Dauerthema Wasserzins

Neben gesetzlichen Regelungen spielen für die Kraftwerksbetreiber auch wirtschaftliche Überlegungen eine zentrale Rolle. Denn das durch (bei Grosswasserkraftwerken überaus) hohe Investitionen blockierte Kapital ist wegen der langen Konzessionsdauer (meist 80 Jahre) auf lange Zeit gebunden. Somit freut der Wasserzins zwar die Konzessionsgeber (Kantone und Gemeinden), ärgert aber auch die Konzessionsnehmer. Dazu schreibt der Wirtschaftsverband Avenir Suisse:

«Investitionen in die Wasserkraft sind – im Gegensatz zum politisch geforderten Ausbau – wirtschaftlich offenbar wenig attraktiv. Grosser Anteil daran hat der seit über hundert Jahren erhobene Wasserzins. Er ist der grösste Kostenblock und macht bis zu einem Drittel der Produktionsausgaben aus. Doch statt einer grundlegenden Reform, um die Wasserkraft kompetitiver zu machen, wurde die rechtliche Grundlage auf Druck der Bergkantone nicht nur verlängert, sondern der Abgabesatz wurde auch stetig erhöht. Inzwischen fliessen jährlich rund 550 Mio. Fr. an Wasserzinsen an die Standortkantone und -gemeinden. Unabhängig davon, ob effektiv Strom produziert wird und zu welchem Preis dieser auf dem Markt verkauft werden kann.»

Avenir Suisse spricht gar von einer «Alpen-OPEC», welche dafür sorgt, dass die Energie- durch die Regionalpolitik abgelöst werde.

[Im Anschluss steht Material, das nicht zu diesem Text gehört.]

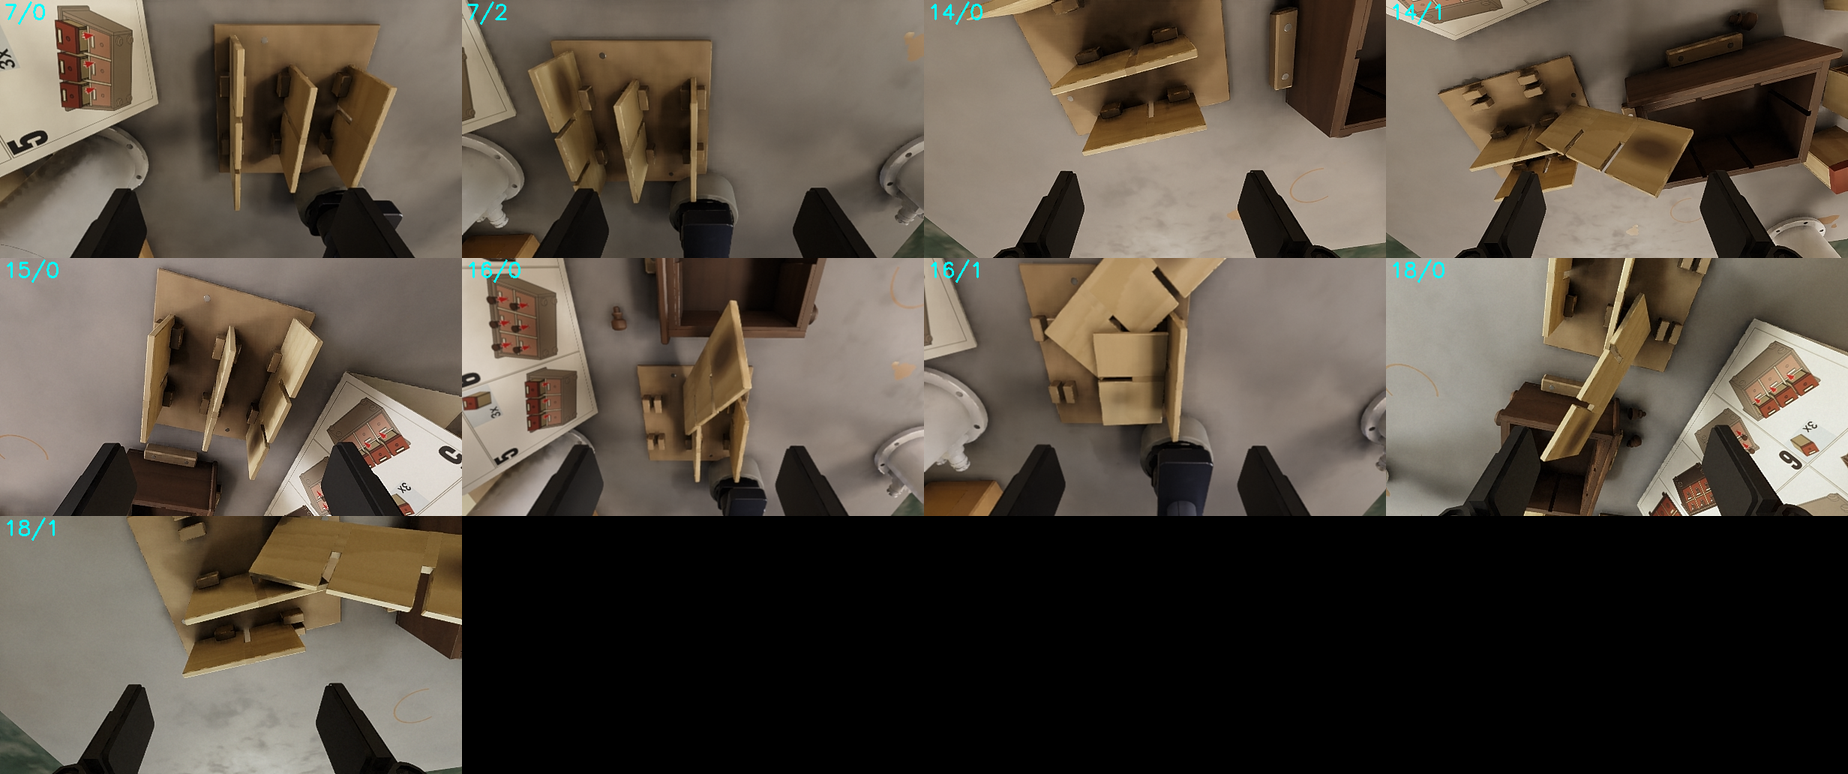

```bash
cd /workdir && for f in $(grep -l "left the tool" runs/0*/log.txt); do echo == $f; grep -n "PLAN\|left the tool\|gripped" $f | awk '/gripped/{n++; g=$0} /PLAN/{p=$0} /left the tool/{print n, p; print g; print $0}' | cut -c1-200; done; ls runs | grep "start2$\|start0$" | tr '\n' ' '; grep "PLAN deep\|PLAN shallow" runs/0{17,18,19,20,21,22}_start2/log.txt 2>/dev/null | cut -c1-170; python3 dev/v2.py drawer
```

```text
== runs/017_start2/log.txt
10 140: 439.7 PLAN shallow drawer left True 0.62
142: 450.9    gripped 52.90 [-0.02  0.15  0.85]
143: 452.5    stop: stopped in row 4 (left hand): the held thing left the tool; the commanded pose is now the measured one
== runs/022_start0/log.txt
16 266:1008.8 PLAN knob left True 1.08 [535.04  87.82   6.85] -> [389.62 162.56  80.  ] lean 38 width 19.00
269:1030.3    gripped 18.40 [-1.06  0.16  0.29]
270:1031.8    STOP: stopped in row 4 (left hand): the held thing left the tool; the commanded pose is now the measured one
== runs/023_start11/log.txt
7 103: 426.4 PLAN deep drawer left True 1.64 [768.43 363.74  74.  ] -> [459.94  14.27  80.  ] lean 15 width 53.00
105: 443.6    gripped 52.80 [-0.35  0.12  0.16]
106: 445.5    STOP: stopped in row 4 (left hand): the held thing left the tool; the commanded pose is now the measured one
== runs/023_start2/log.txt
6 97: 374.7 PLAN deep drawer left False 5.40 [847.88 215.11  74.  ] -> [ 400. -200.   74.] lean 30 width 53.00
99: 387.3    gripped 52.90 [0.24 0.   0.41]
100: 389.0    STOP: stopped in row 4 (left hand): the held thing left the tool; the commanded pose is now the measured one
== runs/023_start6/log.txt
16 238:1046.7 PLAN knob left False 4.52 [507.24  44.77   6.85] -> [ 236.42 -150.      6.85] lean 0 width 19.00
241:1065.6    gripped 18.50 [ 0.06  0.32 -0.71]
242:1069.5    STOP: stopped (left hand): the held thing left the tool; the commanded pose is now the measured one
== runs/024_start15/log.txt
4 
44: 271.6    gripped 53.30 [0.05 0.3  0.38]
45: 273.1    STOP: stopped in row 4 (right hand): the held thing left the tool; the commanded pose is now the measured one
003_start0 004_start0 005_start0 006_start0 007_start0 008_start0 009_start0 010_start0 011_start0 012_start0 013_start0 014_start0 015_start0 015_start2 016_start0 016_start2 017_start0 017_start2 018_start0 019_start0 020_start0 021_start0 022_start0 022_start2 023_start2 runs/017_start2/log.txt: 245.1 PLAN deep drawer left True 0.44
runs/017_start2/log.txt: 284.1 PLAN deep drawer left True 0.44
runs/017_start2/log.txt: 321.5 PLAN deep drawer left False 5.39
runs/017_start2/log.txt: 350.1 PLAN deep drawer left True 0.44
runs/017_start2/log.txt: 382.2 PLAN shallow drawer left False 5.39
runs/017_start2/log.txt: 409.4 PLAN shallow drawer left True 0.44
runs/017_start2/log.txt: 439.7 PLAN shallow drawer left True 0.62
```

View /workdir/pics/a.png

Sie kritisiert, dass die Einnahmen aus dem Wasserzins bei Festlegung des nationalen Finanzausgleichs nicht berücksichtigt werden. «Man rechnet sich also künstlich arm, um mehr aus dem nationalen Finanzausgleich zu erhalten». Zudem hätten die bundesrätlichen Beschlüsse zur Erhöhung der Restwassermengen die Situation weiter verschärft. «Dies vermindert die Menge des turbinierbaren Wassers – der Wasserzins bleibt aber gleich hoch». Damit würden der Wasserkraft weitere Steine in den Weg gelegt, kritisiert der Verband.